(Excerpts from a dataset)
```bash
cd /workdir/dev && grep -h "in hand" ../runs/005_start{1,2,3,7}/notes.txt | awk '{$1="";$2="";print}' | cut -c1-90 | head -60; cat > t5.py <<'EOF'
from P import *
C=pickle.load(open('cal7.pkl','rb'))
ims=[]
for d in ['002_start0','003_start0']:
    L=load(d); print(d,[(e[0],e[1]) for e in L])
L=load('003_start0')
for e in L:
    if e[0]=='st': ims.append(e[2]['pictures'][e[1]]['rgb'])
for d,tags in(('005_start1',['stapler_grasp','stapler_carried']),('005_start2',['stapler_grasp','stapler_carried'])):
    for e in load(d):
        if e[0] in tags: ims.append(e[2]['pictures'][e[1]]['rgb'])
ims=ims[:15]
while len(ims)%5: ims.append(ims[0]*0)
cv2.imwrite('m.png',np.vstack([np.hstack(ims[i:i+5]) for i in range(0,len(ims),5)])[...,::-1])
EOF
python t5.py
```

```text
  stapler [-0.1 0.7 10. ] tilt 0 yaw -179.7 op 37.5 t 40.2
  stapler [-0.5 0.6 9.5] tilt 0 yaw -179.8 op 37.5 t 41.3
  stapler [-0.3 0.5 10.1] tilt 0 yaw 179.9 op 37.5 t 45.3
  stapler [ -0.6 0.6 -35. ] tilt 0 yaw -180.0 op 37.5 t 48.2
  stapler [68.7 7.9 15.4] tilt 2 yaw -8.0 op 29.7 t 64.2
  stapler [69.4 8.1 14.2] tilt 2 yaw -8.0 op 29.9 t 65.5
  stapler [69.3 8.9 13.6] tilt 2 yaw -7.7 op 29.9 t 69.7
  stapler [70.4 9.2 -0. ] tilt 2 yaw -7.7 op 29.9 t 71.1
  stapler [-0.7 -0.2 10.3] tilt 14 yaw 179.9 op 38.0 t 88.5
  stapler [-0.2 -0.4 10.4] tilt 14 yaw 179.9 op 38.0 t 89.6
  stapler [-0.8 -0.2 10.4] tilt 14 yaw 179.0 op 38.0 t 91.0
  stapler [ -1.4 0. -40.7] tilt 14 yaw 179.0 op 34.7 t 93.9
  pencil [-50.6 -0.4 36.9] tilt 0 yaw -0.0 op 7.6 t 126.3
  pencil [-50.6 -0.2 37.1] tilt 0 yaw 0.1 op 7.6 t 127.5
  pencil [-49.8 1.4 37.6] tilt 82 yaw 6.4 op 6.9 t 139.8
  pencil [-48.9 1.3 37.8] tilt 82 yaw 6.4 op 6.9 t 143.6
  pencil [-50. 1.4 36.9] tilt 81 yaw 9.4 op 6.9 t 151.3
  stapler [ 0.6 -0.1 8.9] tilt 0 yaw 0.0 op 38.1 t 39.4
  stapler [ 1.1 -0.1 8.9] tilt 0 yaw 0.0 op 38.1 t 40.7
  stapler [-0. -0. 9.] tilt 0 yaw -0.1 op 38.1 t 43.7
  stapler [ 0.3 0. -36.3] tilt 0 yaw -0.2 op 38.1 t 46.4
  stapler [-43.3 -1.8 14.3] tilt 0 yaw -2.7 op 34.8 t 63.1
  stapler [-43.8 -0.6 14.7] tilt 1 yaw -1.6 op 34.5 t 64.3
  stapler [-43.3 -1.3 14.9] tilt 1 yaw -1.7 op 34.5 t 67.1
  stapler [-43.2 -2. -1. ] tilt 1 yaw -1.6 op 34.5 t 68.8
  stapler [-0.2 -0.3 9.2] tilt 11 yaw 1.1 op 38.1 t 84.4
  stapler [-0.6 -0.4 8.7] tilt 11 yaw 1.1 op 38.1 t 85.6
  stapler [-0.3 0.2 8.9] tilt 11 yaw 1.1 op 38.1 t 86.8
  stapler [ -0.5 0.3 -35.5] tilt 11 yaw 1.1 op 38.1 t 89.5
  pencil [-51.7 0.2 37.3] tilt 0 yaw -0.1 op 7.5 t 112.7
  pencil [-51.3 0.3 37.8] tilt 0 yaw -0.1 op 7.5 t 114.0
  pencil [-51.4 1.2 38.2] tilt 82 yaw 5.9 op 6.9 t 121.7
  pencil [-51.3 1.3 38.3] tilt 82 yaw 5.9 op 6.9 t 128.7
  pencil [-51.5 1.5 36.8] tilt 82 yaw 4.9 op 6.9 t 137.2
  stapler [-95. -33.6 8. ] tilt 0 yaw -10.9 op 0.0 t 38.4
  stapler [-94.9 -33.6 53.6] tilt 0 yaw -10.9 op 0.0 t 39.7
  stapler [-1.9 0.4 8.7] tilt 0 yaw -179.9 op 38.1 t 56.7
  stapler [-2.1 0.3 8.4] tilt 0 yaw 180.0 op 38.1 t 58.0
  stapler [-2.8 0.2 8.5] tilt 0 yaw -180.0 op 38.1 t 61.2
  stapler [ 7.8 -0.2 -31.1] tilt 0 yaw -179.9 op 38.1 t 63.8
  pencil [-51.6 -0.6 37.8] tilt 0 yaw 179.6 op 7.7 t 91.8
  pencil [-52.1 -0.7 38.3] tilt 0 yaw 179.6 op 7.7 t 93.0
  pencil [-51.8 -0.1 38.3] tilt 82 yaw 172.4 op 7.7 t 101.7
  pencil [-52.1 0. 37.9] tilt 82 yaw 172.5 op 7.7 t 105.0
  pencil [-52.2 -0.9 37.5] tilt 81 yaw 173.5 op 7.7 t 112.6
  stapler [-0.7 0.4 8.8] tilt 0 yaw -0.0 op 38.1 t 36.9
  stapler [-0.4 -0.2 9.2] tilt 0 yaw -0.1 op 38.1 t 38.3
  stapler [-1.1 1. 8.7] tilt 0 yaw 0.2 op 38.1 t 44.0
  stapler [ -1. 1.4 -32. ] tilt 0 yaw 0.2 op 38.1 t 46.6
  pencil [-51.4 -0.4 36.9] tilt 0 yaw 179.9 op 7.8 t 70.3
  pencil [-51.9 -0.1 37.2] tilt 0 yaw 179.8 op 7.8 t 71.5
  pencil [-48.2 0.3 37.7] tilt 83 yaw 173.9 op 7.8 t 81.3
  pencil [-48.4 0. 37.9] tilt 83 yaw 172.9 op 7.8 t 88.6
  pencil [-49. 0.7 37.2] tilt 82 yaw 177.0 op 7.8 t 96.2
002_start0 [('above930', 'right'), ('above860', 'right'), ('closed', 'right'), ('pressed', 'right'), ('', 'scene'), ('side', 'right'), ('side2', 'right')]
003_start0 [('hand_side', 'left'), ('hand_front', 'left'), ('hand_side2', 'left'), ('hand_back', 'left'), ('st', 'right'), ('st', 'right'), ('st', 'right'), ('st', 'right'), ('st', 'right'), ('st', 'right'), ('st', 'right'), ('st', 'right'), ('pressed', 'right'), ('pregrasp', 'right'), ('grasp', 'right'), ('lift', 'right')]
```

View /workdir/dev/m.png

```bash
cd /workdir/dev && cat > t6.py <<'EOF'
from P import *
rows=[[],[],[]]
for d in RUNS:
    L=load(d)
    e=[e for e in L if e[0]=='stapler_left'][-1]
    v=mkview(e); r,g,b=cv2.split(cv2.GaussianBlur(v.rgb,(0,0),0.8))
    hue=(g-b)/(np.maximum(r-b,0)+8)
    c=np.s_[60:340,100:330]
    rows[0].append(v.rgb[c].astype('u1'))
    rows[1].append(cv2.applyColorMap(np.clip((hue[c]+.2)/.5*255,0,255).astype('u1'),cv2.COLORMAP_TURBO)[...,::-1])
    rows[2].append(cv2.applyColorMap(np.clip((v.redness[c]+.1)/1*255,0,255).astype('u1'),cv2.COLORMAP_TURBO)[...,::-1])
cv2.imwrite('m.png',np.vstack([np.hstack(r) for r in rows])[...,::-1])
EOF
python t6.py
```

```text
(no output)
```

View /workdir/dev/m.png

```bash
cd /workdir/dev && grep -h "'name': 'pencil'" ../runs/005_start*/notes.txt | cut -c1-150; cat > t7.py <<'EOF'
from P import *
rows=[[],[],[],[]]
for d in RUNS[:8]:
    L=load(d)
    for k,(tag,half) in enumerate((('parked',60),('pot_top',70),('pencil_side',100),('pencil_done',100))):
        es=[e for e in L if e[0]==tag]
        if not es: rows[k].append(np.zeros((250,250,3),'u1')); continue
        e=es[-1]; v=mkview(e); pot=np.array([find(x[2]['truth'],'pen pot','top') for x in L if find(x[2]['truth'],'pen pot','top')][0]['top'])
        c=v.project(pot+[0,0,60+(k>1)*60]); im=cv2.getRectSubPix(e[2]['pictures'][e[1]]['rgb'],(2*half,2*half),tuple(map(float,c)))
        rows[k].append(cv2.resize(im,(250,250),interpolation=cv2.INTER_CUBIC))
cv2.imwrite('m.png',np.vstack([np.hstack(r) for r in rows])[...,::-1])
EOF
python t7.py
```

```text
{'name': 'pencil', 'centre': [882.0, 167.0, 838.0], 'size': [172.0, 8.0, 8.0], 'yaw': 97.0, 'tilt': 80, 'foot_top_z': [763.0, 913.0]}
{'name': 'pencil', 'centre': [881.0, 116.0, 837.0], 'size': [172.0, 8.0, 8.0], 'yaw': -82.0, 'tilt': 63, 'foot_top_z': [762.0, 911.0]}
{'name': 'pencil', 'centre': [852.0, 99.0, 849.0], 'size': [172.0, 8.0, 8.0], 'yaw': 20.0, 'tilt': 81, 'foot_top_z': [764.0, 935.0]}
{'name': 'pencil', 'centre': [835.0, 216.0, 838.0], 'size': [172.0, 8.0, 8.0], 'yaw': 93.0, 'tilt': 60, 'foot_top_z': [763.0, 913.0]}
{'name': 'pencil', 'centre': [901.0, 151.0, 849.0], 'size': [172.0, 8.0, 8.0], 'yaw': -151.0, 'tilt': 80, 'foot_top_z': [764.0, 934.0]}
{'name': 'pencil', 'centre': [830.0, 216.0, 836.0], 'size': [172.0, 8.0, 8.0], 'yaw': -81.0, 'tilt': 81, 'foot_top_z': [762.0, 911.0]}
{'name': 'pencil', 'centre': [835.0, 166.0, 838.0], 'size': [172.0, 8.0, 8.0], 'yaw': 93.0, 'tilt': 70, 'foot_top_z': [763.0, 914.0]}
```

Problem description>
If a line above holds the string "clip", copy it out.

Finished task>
    rows[1].append(cv2.applyColorMap(np.clip((hue[c]+.2)/.5*255,0,255).astype('u1'),cv2.COLORMAP_TURBO)[...,::-1])
    rows[2].append(cv2.applyColorMap(np.clip((v.redness[c]+.1)/1*255,0,255).astype('u1'),cv2.COLORMAP_TURBO)[...,::-1])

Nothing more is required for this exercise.